Tag Archives: Saturated fat

Ignore the hype: Saturated fats are still dangerous

16 Feb

It is true that dietary advice to avoid saturated fats led many people to adopt unhealthy high sugar diets. However, we should not now assume that saturated fats are good for you. Here is a good summary in The Guardian:

“There is certainly a strong argument that an overreliance in public health on saturated fat as the main dietary villain for cardiovascular disease has distracted from the risks posed by other nutrients, such as carbohydrates. Yet replacing one caricature with another does not feel like a solution.”



“High Fat Diet Consumption is Associated with Brain Inflammation”

5 Sep

Be very careful of the recent claims being made about dietary fat.

It is certainly true that diets high in refined carbohydrates are bad for our heath. And the marketing of low fat / high sugar products has been a public health disaster. But it does not follow from this that all dietary fats are safe, indeed some fats pose a risk to brain health. Here is the abstract from a paper looking at the effects of saturated fats on rat cognition:

“Diets rich in cholesterol and/or saturated fats have been shown to be detrimental to cognitive performance.
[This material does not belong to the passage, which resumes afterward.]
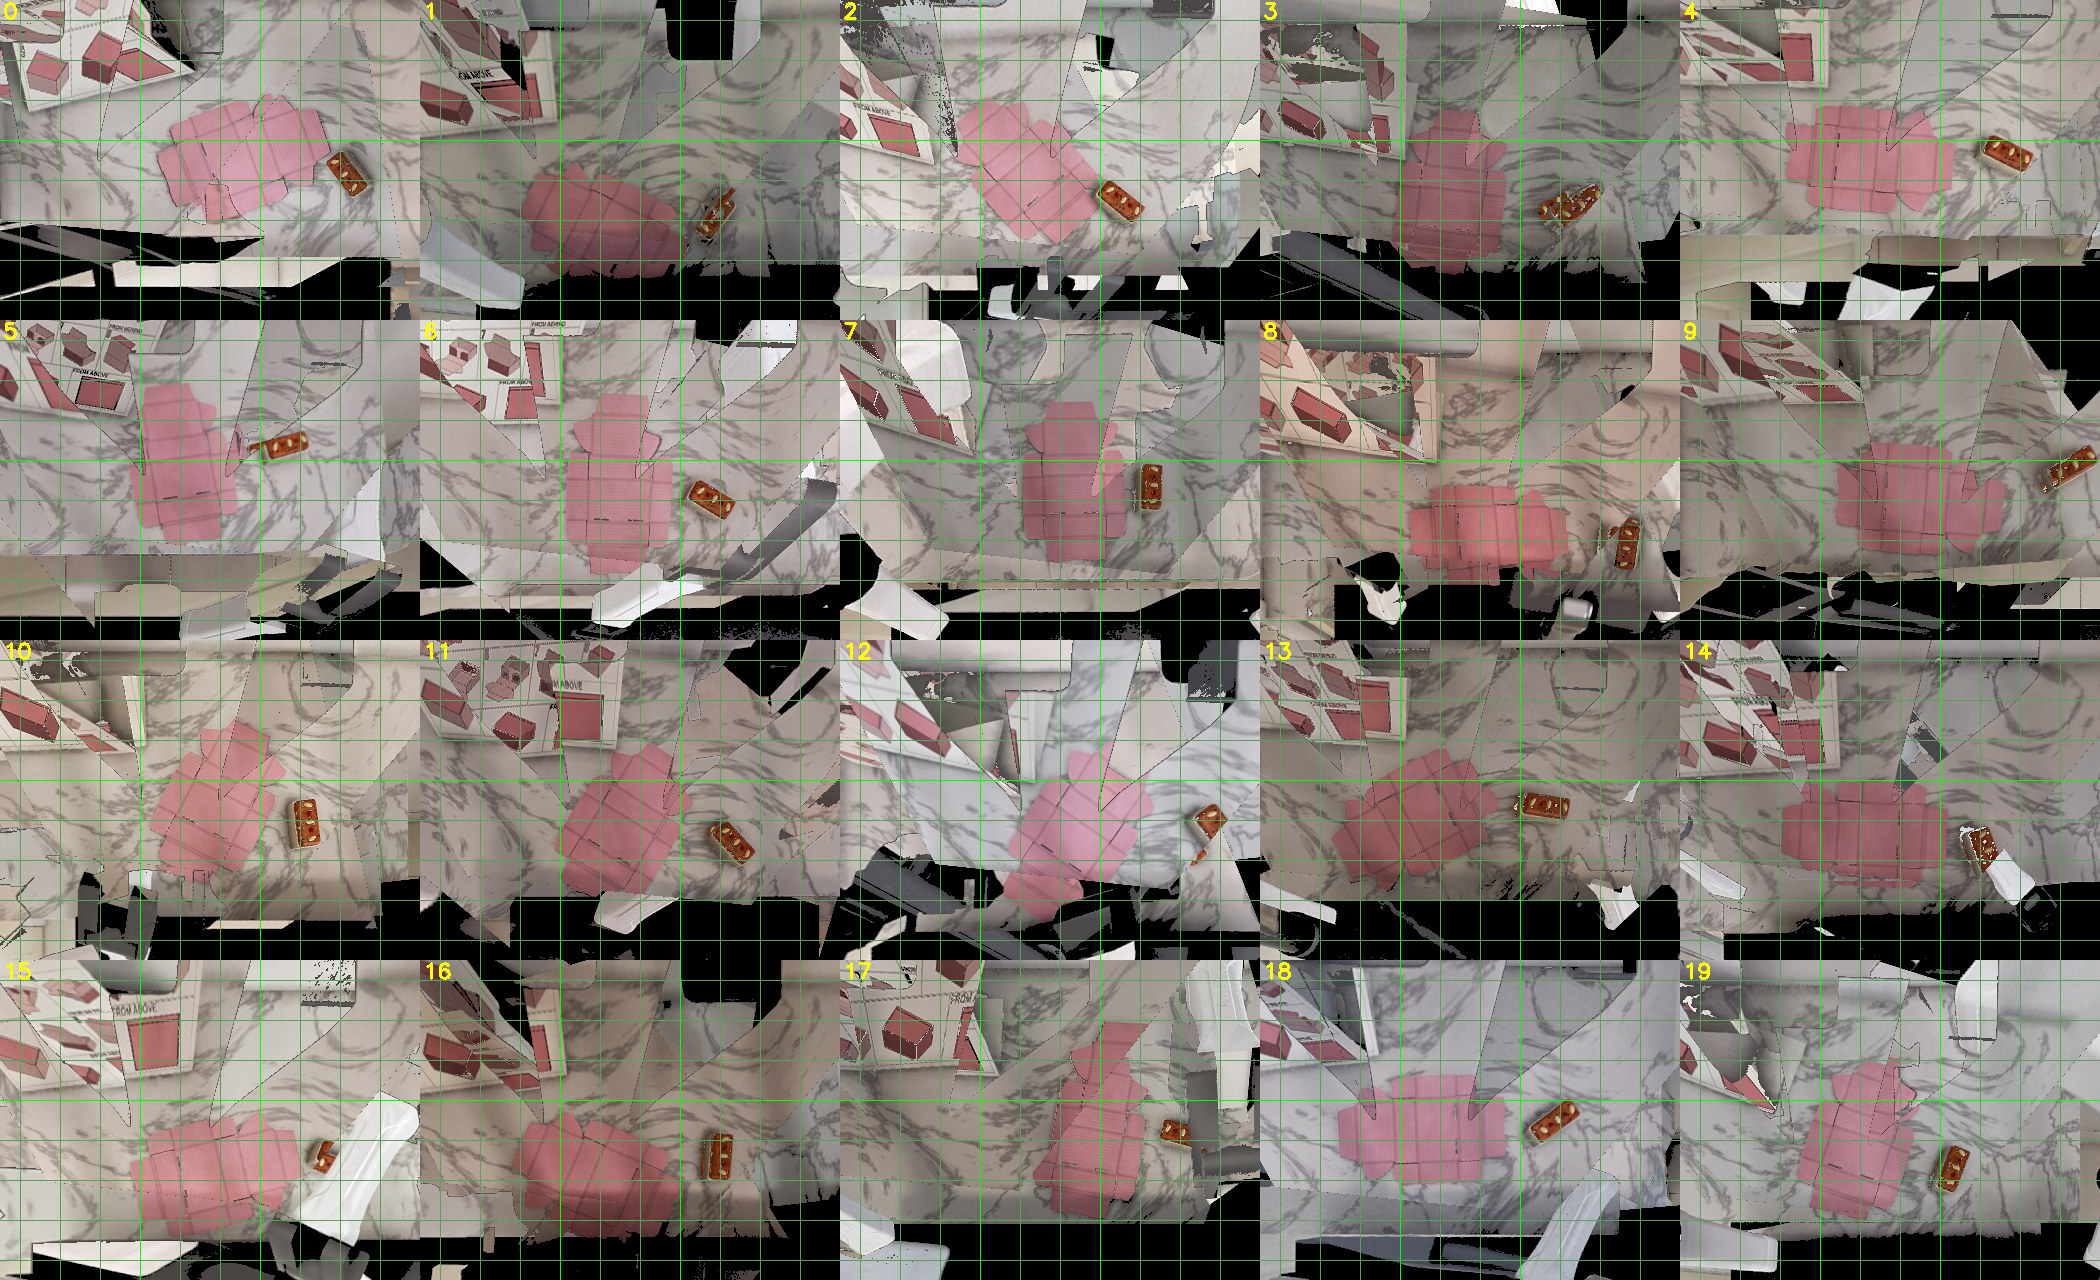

Therefore, we fed a cholesterol (2%) and saturated fat (hydrogenated coconut oil, Sat Fat 10%) diet to 16-month old rats for 8 weeks to explore the effects on the working memory performance of middle-aged rats. Lipid profiles revealed elevated plasma triglycerides, total cholesterol, HDL, and LDL for the Sat-Fat group as compared to an iso-caloric control diet (12% soybean oil). Weight gain and food consumption were similar in both groups. Sat-Fat treated rats committed more working memory errors in the water radial arm maze, especially at higher memory loads. Cholesterol, amyloid-β peptide of 40 (Aβ40) or 42 (Aβ42) residues, and nerve growth factor in cortical regions was unaffected, but hippocampal Map-2 staining was reduced in rats fed a Sat-Fat diet, indicating a loss of dendritic integrity. Map-2 reduction correlated with memory errors. Microglial activation, indicating inflammation and/or gliosis, was also observed in the hippocampus of Sat-Fat fed rats. These data suggest that saturated fat, hydrogenated fat and cholesterol can profoundly impair memory and hippocampal morphology.”

See here for  a related paper.

And here is an eye opening video from Dr. Greger:

Maternal obesity linked to infant brain inflammation

6 Sep

At least in rats.

In this experiment, female rats were put on a diet high in saturated fat and trans-fats for 4 weeks prior to mating and maintained on that diet through pregnancy and lactation.

When compared to controls both the mothers and pups had significantly higher body weights and the pups exhibited brain inflammation and the problems with spatial learning.

Here is the complete abstract:

“Obesity is well characterized as a systemic inflammatory condition, and is also associated with cognitive disruption, suggesting a link between the two. We assessed whether peripheral inflammation in maternal obesity may be transferred to the offspring brain, in particular, the hippocampus, and thereby result in cognitive dysfunction. Rat dams were fed a high-saturated-fat diet (SFD), a high-trans-fat diet (TFD), or a low-fat diet (LFD) for 4 wk prior to mating, and remained on the diet throughout pregnancy and lactation. SFD/TFD exposure significantly increased body weight in both dams and pups compared to controls. Microglial activation markers were increased in the hippocampus of SFD/TFD pups at birth. At weaning and in adulthood, proinflammatory cytokine expression was strikingly increased in the periphery and hippocampus following a bacterial challenge [lipopolysaccharide (LPS)] in the SFD/TFD groups compared to controls. Microglial activation within the hippocampus was also increased basally in SFD rats, suggesting a chronic priming of the cells. Finally, there were marked changes in anxiety and spatial learning in SFD/TFD groups. These effects were all observed in adulthood, even after the pups were placed on standard chow at weaning, suggesting these outcomes were programmed early in life.”